OpenAI claims the new training methodology makes the model more accurate. “We have noticed that this model hallucinates less,” said OpenAI’s research lead, Jerry Tworek. But “we can’t say we solved hallucinations”.

Such a technology can help computer programmers who use AI systems to write code. In online programming contests known as Codeforces competitions, this new model attained the 89th percentile of participants.

OpenAI is not the only company making steady progress. Google’s Gemini and Anthropic’s Claude are showing nascent reasoning capabilities. In July, Google announced AlphaProof, a project that combines language models with reinforcement learning to solve difficult maths problems.

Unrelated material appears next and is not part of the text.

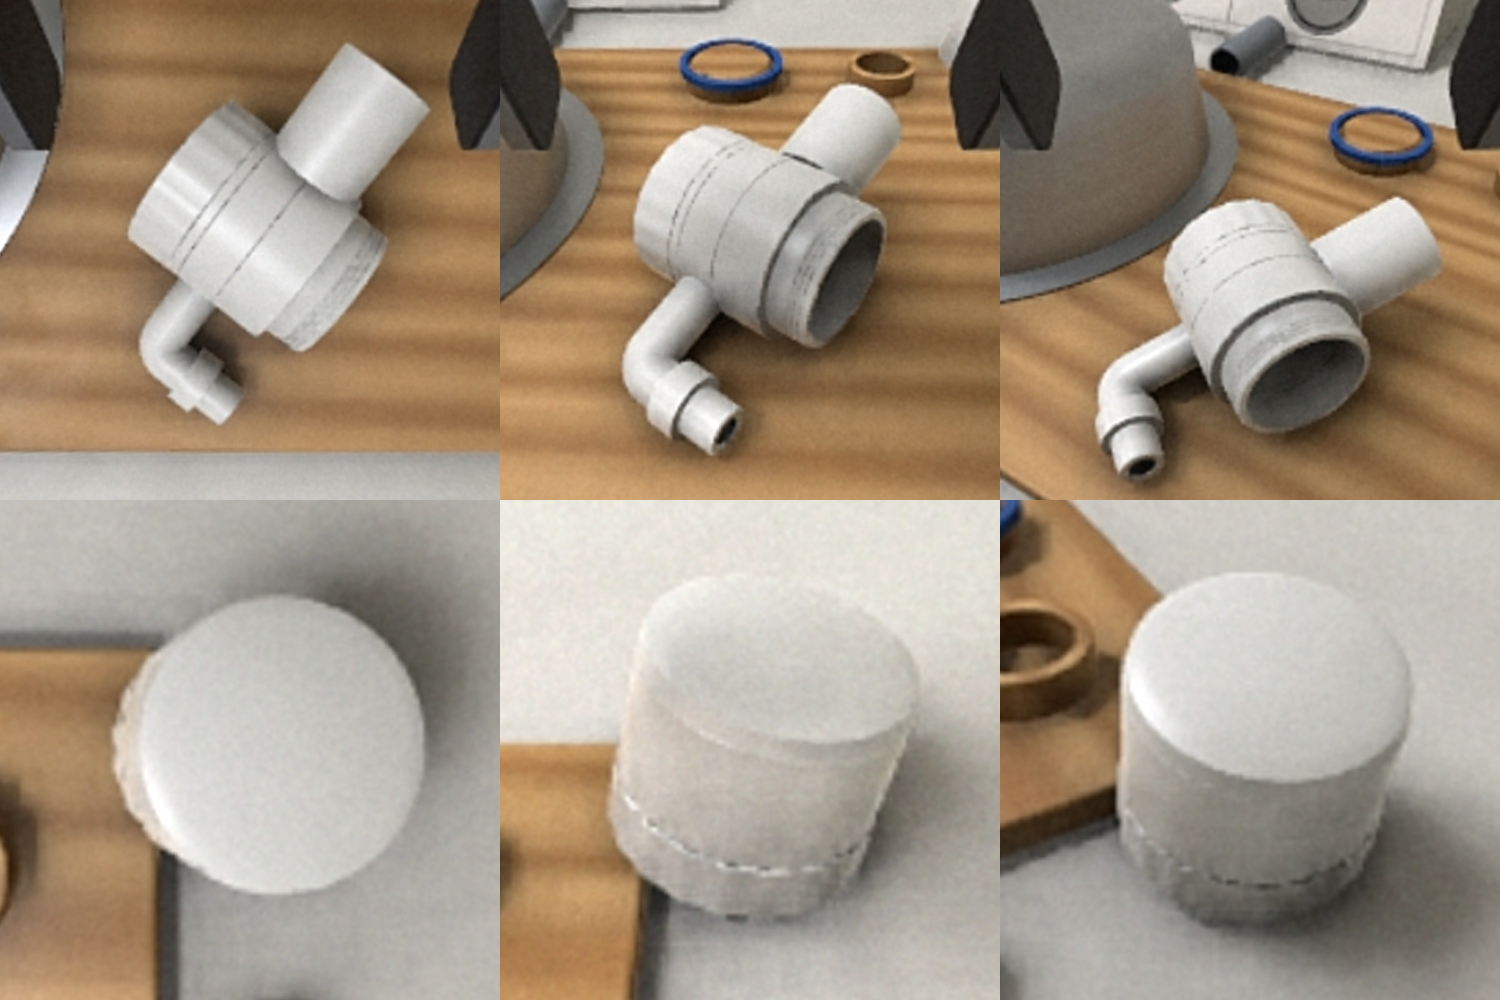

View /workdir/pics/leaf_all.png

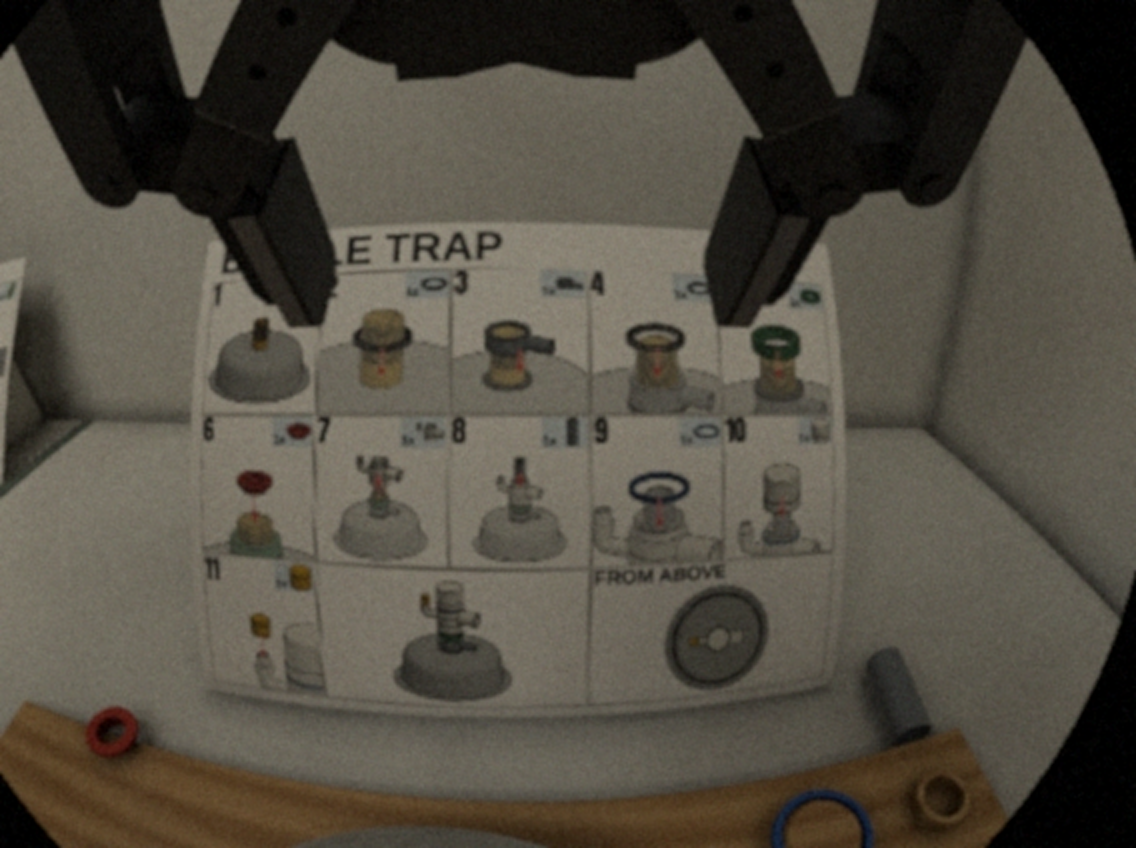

Yoshua Bengio, a computer scientist at the University of Montreal who has won the prestigious Turing Award, has said that assessing the advances through independent evaluations by scientists and academics, without conflicts of interest, is the way forward.

In a series of posts on X, Noam Brown, a research scientist at OpenAI, said the company was releasing the model in preview now to get an idea of how people use it and where it needs to be improved. The model’s release comes at a time when the San Francisco-based OpenAI is looking to raise billions in funding.

OpenAI has said that “o1 can be used by healthcare researchers to annotate cell sequencing data, by physicists to generate complicated mathematical formulas needed for quantum optics, and by developers in all fields to build and execute multi-step workflows”.

In case you are wondering, the correct answer to the princely problem: The prince is 30 and the princess is 40.